Nossa primeira pergunta é se os princípios hermenêuticos utilizados na apocalíptica devem ser os mesmos que se aplicam aos outros gêneros literários encontrados no texto sagrado, ou se necessitamos de um método hermenêutico especial. Os procedimentos tradicionais para a profecia clássica são as análises contextual, histórico-cultural, léxico-gramatical e teológica. Mas o grande problema é saber quando devemos interpretar o texto literalmente e quando deve ser analisado simbolicamente ou analogicamente. É o caso a expressão “et vidi de mare bestiam ascendentem habentem” (Ap 13.1). Esta expressão, besta que sai do mar, não pode ser encarada como uma expressão literal. É uma pessoa, é uma cidade, é um poder? Assim, o problema não está em antepormos um método literalista a outro estritamente simbólico. Um recurso pode ser o método analógico, que toma as declarações literalmente, mas depois as contextualizam.
Outro problema é se a linguagem apocalíptica tem universalidade ou se uma mesma palavra pode ter significados diferentes. Como é o caso dos números, das cores e de conceitos. Mas o maior problema da hermenêutica apocalíptica, no meu entender, é definir se o texto reflete uma contração profética, tem cumprimento evolutivo ou cada passagem tem uma única realização intencional.
Devido a essas dificuldades, opto pela seguinte hermenêutica em relação à literatura apocalíptica:

(1) análise histórica e cultural para definir em que condições o texto foi produzido, e checar se a profecia foi cumprida ou não;
(2) análise léxica e sintática, a fim de determinar que palavras foram utilizadas em sentido simbólico ou analógico;
(3) análise teológica para determinar se há passagens paralelas ou ciclos que se repetem dentro da mesma profecia.

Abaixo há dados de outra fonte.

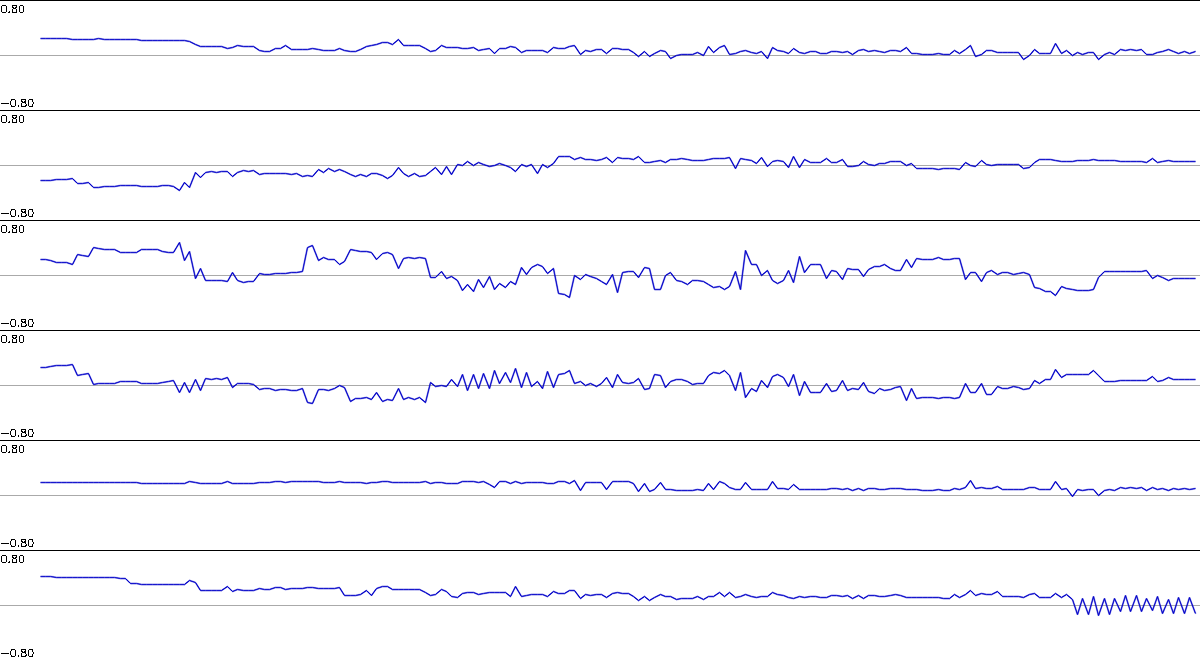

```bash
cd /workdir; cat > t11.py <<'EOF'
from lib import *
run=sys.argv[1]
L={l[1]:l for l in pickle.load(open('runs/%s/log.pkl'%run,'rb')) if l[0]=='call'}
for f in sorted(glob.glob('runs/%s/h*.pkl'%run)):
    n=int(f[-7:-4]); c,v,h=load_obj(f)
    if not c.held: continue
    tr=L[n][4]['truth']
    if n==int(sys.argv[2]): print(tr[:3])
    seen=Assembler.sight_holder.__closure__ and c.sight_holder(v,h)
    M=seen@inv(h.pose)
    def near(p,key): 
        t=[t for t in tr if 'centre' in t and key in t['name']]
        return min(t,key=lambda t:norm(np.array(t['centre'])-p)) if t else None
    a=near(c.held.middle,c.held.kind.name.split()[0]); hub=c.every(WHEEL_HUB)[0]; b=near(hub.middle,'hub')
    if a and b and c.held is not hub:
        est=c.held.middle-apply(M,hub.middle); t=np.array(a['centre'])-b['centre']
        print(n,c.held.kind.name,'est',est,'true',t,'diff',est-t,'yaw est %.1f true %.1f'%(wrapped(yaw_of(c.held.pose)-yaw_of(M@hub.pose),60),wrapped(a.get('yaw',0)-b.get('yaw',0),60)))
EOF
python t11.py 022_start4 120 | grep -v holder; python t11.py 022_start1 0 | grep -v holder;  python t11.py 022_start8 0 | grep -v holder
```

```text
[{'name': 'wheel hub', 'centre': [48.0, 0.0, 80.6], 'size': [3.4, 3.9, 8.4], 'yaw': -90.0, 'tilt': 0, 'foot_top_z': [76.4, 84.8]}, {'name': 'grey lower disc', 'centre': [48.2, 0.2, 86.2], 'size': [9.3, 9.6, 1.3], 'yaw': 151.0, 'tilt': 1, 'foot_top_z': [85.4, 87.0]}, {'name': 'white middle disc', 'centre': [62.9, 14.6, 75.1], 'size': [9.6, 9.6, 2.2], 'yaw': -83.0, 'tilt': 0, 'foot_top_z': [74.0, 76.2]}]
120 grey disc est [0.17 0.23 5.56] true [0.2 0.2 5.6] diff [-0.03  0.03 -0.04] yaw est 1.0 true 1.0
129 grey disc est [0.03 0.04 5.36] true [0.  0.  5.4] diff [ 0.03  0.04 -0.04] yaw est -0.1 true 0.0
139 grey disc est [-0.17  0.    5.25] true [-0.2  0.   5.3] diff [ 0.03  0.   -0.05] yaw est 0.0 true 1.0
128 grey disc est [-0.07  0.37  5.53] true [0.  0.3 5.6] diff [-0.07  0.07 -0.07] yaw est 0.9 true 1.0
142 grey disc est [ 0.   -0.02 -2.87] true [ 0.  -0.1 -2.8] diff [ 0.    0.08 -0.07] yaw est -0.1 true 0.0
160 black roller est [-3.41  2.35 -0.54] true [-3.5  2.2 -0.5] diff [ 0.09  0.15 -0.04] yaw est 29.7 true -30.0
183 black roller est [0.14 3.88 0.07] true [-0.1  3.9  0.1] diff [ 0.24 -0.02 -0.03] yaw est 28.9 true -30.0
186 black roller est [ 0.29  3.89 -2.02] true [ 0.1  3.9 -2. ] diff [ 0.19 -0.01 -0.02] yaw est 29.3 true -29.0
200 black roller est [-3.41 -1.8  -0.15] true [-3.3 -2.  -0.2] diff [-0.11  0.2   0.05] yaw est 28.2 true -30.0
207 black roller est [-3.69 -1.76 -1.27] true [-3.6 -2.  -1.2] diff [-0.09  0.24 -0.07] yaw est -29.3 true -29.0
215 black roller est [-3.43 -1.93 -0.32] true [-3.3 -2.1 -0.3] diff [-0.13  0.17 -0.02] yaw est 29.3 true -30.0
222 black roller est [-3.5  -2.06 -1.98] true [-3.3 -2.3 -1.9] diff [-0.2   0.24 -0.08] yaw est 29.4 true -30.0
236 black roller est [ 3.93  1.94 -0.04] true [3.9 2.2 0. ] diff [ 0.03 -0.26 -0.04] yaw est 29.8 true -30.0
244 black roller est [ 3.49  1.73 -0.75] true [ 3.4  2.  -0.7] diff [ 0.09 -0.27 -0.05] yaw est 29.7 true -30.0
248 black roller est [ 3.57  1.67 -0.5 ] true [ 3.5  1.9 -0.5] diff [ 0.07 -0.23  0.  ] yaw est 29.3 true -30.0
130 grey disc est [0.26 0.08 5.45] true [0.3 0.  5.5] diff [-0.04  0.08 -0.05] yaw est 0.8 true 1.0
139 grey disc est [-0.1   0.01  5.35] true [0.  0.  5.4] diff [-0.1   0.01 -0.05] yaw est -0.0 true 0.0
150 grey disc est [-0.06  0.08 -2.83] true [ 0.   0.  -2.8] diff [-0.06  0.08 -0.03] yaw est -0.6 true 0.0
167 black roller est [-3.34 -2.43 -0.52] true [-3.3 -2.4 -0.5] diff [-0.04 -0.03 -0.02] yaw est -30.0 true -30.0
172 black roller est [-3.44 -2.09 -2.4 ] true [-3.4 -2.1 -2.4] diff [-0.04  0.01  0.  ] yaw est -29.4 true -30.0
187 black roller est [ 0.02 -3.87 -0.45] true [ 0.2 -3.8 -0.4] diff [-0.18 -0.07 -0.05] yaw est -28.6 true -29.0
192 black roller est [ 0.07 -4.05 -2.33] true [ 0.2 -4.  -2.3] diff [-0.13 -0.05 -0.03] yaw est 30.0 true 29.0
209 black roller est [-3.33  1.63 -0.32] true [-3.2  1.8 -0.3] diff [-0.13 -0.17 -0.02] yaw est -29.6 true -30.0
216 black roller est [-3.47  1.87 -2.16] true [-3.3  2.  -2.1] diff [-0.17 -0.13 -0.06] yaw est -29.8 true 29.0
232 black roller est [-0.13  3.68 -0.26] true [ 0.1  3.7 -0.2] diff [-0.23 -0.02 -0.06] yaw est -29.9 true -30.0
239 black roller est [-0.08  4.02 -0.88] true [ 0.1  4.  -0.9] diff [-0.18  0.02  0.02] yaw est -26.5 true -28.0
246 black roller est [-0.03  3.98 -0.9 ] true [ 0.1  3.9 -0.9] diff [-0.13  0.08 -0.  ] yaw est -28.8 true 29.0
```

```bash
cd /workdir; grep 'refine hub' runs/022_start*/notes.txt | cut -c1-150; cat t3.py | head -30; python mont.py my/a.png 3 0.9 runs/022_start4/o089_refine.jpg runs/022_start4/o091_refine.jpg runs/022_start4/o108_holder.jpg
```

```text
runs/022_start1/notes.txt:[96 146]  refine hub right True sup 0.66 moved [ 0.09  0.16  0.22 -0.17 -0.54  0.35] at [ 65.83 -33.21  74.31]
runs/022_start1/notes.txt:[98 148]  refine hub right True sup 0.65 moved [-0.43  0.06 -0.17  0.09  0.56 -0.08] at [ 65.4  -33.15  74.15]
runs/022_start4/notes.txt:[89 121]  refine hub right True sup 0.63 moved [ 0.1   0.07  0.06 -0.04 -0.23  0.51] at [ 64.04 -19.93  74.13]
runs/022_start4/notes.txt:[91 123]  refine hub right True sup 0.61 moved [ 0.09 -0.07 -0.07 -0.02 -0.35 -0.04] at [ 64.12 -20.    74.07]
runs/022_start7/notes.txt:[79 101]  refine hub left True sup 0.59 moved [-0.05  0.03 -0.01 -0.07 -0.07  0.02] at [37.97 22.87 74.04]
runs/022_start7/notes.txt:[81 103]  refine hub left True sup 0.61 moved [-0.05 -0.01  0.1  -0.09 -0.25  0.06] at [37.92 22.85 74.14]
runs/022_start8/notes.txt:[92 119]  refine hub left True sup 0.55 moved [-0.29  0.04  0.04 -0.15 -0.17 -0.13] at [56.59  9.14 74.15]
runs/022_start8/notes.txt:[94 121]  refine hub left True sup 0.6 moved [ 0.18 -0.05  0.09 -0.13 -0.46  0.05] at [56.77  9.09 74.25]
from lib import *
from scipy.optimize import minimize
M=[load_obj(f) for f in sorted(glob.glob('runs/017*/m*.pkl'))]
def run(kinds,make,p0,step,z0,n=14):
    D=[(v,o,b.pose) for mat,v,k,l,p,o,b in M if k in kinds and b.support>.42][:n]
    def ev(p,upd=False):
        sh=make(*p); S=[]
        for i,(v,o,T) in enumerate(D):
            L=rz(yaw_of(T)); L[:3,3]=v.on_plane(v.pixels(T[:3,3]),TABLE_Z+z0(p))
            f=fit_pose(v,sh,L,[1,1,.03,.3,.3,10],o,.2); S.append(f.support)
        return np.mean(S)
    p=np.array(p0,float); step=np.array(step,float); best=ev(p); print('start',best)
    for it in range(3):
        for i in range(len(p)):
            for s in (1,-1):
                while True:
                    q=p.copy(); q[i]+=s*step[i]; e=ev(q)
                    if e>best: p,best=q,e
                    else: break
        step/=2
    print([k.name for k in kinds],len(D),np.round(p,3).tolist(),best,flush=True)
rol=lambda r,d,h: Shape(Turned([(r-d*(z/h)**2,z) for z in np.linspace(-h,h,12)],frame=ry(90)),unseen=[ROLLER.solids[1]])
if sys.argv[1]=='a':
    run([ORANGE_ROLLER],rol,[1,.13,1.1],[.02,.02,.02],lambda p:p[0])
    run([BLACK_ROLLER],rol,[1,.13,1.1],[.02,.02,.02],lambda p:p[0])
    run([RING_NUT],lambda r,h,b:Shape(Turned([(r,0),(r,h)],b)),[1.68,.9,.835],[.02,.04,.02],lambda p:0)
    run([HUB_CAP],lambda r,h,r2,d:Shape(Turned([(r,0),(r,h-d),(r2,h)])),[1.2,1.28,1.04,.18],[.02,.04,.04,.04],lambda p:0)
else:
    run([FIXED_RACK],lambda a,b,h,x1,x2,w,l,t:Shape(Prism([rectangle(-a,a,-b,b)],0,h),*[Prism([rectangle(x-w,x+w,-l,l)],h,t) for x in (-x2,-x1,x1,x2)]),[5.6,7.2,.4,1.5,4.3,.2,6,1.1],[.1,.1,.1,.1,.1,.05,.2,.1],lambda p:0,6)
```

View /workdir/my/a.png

Logicamente, não podemos perder de vista de que estamos diante de um texto figurativo e, por isso, com forte conteúdo simbólico e analógico.
Em relação ao livro do Apocalipse minha posição aproxima-se ao paralelismo progressivo de Hendriksen (1), defendido por Hoekema (2), que considera a existência de sete seções paralelas, que descrevem num crescendo a relação entre a igreja e o mundo, desde o primeiro século até o retorno de Cristo.

Teríamos assim
• Primeiro bloco nos capítulos 1 a 3 -- é a visão do Cristo glorificado, formando uma unidade com as cartas e as igrejas.
• Segundo bloco nos capítulos 4 a 7 -- é o da igreja sofrendo perseguições, tendo ao fundo o Cordeiro vitorioso.
• Terceiro bloco, que vai dos capítulos 8 a 11 -- mostra a igreja vingada, protegida e vitoriosa.
• Quarto bloco, dos capítulos 12 a 14 -- temos a visão de dois auxiliares de Satanás, que fazem oposição à igreja.
• Quinto bloco, nos capítulos 15 e 16 -- mostra a visitação final da ira de Deus sobre os impenitentes.
• Sexto bloco, nos capítulos 17 a 19 -- temos a queda das forças do secularismo e da impiedade que se opõem ao reino de Deus.
• Último bloco do livro -- temos a derrota de Satanás, o juízo e o triunfo final de Cristo e de sua igreja, e o universo restaurado.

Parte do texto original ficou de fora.